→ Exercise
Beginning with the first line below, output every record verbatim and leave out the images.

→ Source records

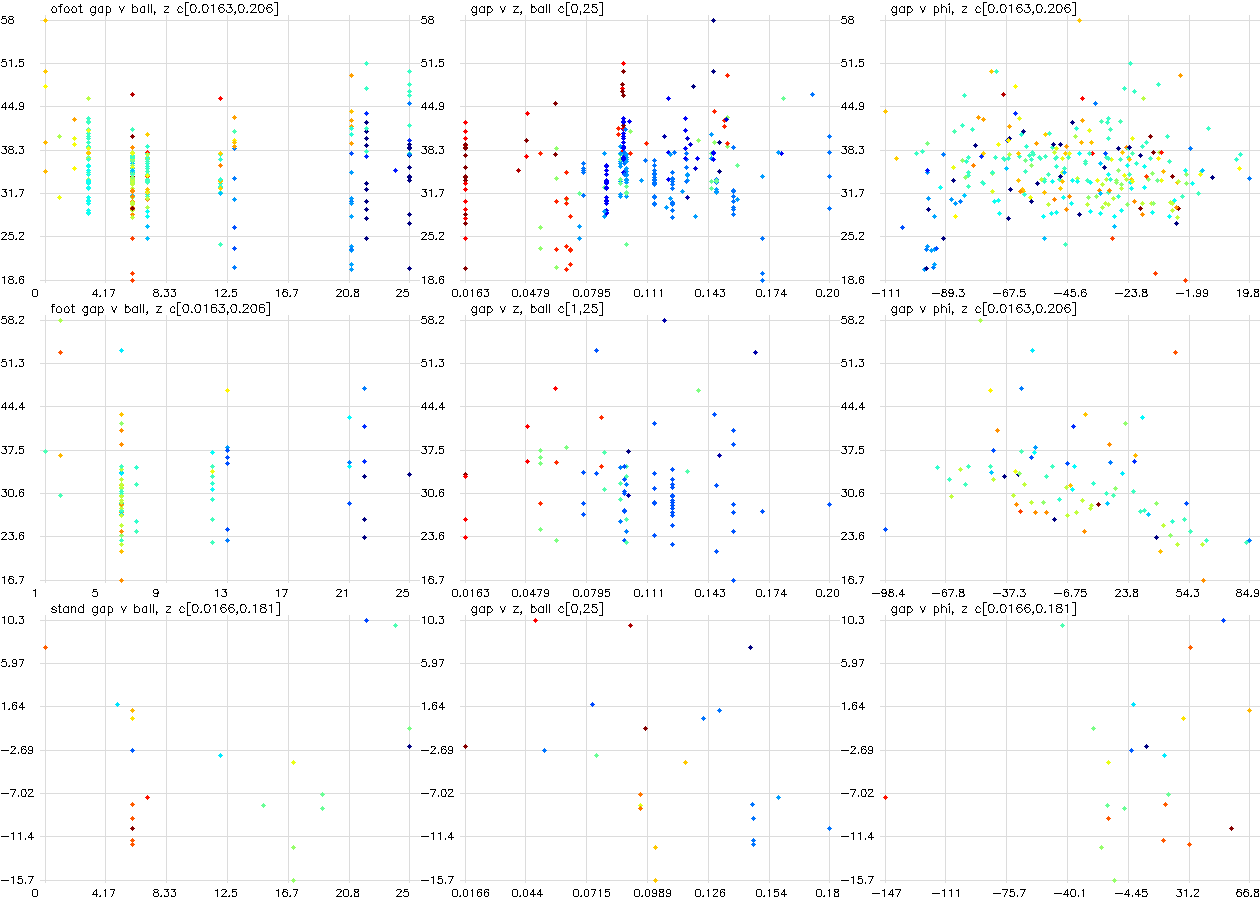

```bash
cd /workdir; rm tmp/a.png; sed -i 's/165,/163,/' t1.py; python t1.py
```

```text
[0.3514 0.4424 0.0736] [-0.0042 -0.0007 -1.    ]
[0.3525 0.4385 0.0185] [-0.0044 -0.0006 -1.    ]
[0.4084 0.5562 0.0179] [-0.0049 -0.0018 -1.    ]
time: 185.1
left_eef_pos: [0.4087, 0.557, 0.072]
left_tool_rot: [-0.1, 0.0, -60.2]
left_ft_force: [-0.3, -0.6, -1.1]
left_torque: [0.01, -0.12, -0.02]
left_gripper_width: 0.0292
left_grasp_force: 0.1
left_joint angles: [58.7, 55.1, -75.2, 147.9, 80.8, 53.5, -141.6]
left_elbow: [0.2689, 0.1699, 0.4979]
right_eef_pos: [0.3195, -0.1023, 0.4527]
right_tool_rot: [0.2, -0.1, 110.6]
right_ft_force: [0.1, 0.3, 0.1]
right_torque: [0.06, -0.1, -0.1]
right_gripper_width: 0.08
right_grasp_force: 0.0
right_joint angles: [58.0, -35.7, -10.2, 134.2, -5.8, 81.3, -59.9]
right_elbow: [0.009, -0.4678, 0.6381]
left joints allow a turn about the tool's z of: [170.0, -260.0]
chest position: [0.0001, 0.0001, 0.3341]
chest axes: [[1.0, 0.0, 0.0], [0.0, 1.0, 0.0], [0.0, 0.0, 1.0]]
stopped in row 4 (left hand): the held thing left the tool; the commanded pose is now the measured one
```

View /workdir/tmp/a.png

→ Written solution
```bash
cd /workdir; rm tmp/a.png; sed -i 's/165,/163,/' t1.py; python t1.py
```

```text
[0.3514 0.4424 0.0736] [-0.0042 -0.0007 -1.    ]
[0.3525 0.4385 0.0185] [-0.0044 -0.0006 -1.    ]
[0.4084 0.5562 0.0179] [-0.0049 -0.0018 -1.    ]
time: 185.1
left_eef_pos: [0.4087, 0.557, 0.072]
left_tool_rot: [-0.1, 0.0, -60.2]
left_ft_force: [-0.3, -0.6, -1.1]
left_torque: [0.01, -0.12, -0.02]
left_gripper_width: 0.0292
left_grasp_force: 0.1
left_joint angles: [58.7, 55.1, -75.2, 147.9, 80.8, 53.5, -141.6]
left_elbow: [0.2689, 0.1699, 0.4979]
right_eef_pos: [0.3195, -0.1023, 0.4527]
right_tool_rot: [0.2, -0.1, 110.6]
right_ft_force: [0.1, 0.3, 0.1]
right_torque: [0.06, -0.1, -0.1]
right_gripper_width: 0.08
right_grasp_force: 0.0
right_joint angles: [58.0, -35.7, -10.2, 134.2, -5.8, 81.3, -59.9]
right_elbow: [0.009, -0.4678, 0.6381]
left joints allow a turn about the tool's z of: [170.0, -260.0]
chest position: [0.0001, 0.0001, 0.3341]
chest axes: [[1.0, 0.0, 0.0], [0.0, 1.0, 0.0], [0.0, 0.0, 1.0]]
stopped in row 4 (left hand): the held thing left the tool; the commanded pose is now the measured one
```

View /workdir/tmp/a.png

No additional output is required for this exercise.